Rotterdam, met ook een fikse vernieuwingsopgave, en Eindhoven, dat extra druk voelt door de magneetfunctie van het hightechcluster in en om de Lichtstad, blijven in deze cijfers ietwat onderbelicht. Minder arbitrair zijn de cijfers als wordt gekeken naar de gemeenten aan de noordoostelijke en zuidelijke rand (Limburg en Zeeuws-Vlaanderen). In de Groningse gemeente Pekela woonde je in 2023 nog voor gemiddeld minder dan € 2.000 per m².

Bovenplanse kosten

Wat zowel de populaire als de minder populaire plekken gemeen hebben, is dat nieuwbouw er lastig rond te rekenen is. In de goedkoopste gemeenten kun je nooit rendabel bouwen, omdat de bouwkosten – gerekend met € 1.500 tot € 2.500 voor een greenfieldlocatie – niet of nauwelijks opwegen tegen de woningwaarde. Er moet sowieso belastinggeld bij om de bovenplanse kosten eruit te halen.

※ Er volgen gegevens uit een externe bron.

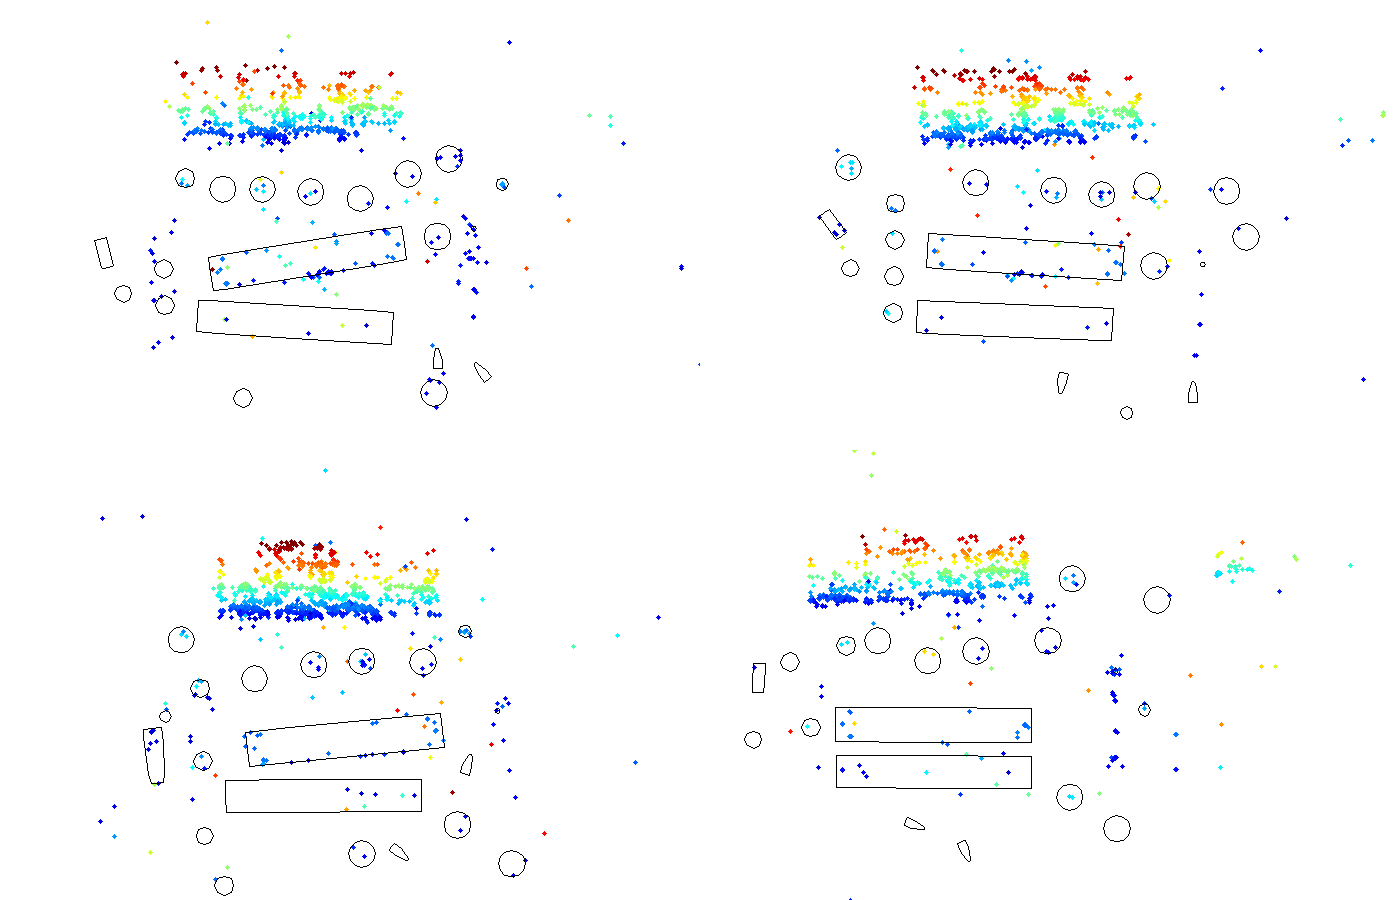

In de dichtbevolkte Randstad ligt de woningwaarde weliswaar fors hoger, maar dat geldt evenzeer voor de grondprijs. Om het toch ‘rond te kunnen rekenen’, uitgaande van een minimaal rendement van 4–5% en een huur die als betaalbaar kwalificeert, kiezen steeds meer investeerders en ontwikkelaars zeker in de steden voor complexen op basis van kleinere woningen met gemeenschappelijke voorzieningen. Welbeschouwd doen deze community-concepten niets aan het tekort aan reguliere woningen, maar langzamerhand ontstaat er binnen de vastgoedwereld wel steeds meer het besef dat ‘we’ met zijn allen wel erg groot wonen per persoon.

Huurprijs versus kostprijs

Mark Kuijpers, senior managing director van internationale woningverhuurder Greystar, houdt de aanwezigen een aantal berekeningen voor uit de dagelijkse praktijk. Om te kunnen bouwen rekent Greystar gemiddeld met € 4.200 bouwkosten per m² GBO. Dat is nog exclusief grondkosten, bijkomende kosten en bouwfinanciering. Tel je alle kosten bij elkaar op, dan bedragen de stichtingskosten van een modern nieuwbouwappartement van 60 m² al snel € 325.0000, oftewel € 5.400 per m² GBO. ‘In Amsterdam ben je voor diezelfde woningen ruim € 360.000 aan kosten kwijt, omdat je daar al snel moet rekenen met € 6.000 per m² GBO.’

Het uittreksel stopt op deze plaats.